10/07/2017 – 08h20 Rennes (Breizh-Info.com) – Dans un monde occidental qui semblait irrémédiablement voué à la mondialisation totale, l’élection de Donald Trump a été un coup de tonnerre. Au-delà des reproches qui lui ont été fait quant à ses idées et à ses postures sur des sujets distincts des questions économiques, force est de constater que Donald Trump a été élu, au moins en partie, sur un projet protectionniste.
Christian Harbulot, directeur de l’Ecole de guerre économique, et ses élèves ne s’y sont pas trompés en consacrant un ouvrage entier au phénomène, Le nationalisme économique américain.

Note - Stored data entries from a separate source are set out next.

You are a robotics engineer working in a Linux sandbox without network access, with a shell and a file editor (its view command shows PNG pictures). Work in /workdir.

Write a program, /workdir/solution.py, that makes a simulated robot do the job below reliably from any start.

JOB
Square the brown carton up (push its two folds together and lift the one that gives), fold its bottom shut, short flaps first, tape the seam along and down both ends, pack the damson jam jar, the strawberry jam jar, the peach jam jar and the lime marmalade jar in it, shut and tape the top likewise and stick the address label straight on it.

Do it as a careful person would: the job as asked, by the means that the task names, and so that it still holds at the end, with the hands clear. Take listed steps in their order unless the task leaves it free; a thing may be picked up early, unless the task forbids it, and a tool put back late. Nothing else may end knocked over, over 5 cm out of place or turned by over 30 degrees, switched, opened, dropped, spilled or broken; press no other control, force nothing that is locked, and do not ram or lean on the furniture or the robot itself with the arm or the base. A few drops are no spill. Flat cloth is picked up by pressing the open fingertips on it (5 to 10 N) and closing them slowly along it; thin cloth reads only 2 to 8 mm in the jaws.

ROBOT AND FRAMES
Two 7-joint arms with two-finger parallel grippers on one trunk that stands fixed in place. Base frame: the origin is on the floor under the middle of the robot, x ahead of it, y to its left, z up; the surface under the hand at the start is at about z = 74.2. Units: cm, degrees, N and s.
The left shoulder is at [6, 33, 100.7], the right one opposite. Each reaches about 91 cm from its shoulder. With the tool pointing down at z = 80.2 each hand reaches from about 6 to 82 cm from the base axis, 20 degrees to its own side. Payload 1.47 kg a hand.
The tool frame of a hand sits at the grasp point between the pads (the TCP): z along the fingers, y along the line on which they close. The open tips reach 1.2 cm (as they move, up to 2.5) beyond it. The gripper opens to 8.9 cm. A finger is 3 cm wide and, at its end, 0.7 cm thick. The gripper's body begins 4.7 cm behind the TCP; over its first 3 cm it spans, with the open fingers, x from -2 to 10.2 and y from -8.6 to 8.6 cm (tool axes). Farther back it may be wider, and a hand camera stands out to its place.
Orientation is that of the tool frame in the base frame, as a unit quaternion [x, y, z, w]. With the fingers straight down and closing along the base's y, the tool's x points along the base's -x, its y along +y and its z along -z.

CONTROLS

Un retour aux fondamentaux pour protéger l’emploi ?

« La résurgence du nationalisme économique dans le débat politique entre en contradiction avec le discours jusqu’alors dominant sur la mondialisation des échanges » analyse en introduction le directeur de l’Ecole de guerre économique. Et Christian Harbulot de pointer du doigt les succès du dirigisme chinois qui a permis un développement industriel et commercial sans pareil.

Analysant la volonté de Donald Trump de promouvoir un protectionnisme raisonné mais puissant, il donne crédit au nouveau président des Etats-Unis d’avoir pris conscience « des effets dévastateurs de l’agressivité commerciale d’économies étrangères sur l’emploi aux Etats-Unis ». Et Christian Harbulot ne manque pas de rappeler ce qui semble avoir été oublié par de nombreux observateurs du géant américain : pendant de nombreuses décennies, les Etats-Unis se sont construits grâce au protectionnisme, grâce au nationalisme économique.

C’est après la guerre d’indépendance que les Américains ont compris que le territoire sur lequel ils régnaient devait être protégé. Christian Harbulot cite notamment un extrait révélateur d’un discours d’Ulysses Grant faisant l’apologie du protectionnisme en étudiant le cas du développement de l’Angleterre.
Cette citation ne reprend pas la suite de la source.